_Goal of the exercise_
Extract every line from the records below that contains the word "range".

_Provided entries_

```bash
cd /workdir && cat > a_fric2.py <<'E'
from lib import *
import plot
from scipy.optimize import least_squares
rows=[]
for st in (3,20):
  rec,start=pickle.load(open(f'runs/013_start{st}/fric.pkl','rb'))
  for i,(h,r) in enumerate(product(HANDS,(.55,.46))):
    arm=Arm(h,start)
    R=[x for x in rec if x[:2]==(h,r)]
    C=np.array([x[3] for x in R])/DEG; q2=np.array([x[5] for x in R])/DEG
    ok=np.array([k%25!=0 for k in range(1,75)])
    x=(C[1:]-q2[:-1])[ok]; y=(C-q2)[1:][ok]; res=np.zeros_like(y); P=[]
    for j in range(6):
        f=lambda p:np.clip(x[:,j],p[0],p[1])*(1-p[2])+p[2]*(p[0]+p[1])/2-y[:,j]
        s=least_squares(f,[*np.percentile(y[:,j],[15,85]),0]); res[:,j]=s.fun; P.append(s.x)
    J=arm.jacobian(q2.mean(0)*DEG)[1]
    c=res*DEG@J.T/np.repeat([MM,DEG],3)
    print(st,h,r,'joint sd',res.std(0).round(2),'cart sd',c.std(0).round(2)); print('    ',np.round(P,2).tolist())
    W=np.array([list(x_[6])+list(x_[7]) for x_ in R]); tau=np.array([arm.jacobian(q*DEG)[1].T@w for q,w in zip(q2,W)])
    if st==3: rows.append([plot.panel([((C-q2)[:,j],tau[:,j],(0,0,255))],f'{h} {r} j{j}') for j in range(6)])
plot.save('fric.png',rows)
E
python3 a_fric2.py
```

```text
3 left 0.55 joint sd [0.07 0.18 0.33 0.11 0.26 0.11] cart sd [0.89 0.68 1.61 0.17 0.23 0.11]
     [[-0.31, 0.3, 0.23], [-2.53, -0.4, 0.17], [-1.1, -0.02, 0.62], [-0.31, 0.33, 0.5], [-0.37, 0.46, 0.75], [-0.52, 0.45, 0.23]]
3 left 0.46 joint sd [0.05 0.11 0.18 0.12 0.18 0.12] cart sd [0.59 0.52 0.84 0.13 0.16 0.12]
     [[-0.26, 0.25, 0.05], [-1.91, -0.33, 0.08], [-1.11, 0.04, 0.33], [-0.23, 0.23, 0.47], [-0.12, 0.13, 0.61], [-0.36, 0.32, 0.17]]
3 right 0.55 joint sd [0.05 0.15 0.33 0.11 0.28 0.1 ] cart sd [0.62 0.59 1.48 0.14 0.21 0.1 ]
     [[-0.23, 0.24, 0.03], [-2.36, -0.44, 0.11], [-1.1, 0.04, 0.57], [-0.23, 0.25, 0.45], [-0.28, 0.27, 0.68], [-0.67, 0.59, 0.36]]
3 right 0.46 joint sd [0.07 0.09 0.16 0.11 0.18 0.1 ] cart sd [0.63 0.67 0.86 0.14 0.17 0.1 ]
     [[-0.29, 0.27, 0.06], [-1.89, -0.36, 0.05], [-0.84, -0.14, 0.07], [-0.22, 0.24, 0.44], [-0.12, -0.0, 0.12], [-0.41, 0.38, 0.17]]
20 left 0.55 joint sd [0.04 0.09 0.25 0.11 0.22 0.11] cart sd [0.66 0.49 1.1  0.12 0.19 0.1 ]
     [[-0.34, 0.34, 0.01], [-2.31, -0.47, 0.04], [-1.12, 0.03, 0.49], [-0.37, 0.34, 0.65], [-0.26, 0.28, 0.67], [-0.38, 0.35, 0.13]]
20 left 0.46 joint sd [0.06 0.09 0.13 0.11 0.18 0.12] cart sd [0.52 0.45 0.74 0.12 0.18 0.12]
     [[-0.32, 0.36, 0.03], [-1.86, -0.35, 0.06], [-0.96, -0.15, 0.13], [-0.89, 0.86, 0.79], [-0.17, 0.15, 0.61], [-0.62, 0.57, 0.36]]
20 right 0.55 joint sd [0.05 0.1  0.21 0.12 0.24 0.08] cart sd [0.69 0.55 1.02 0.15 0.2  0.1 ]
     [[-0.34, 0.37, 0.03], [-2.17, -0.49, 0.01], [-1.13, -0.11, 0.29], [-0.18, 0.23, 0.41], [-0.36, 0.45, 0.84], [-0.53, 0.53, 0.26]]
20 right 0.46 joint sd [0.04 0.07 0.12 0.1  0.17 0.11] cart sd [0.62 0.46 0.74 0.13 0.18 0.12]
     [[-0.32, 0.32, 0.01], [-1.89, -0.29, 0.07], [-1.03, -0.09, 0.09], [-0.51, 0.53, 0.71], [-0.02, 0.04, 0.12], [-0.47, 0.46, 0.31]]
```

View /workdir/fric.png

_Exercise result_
    ok=np.array([k%25!=0 for k in range(1,75)])
    for j in range(6):
    if st==3: rows.append([plot.panel([((C-q2)[:,j],tau[:,j],(0,0,255))],f'{h} {r} j{j}') for j in range(6)])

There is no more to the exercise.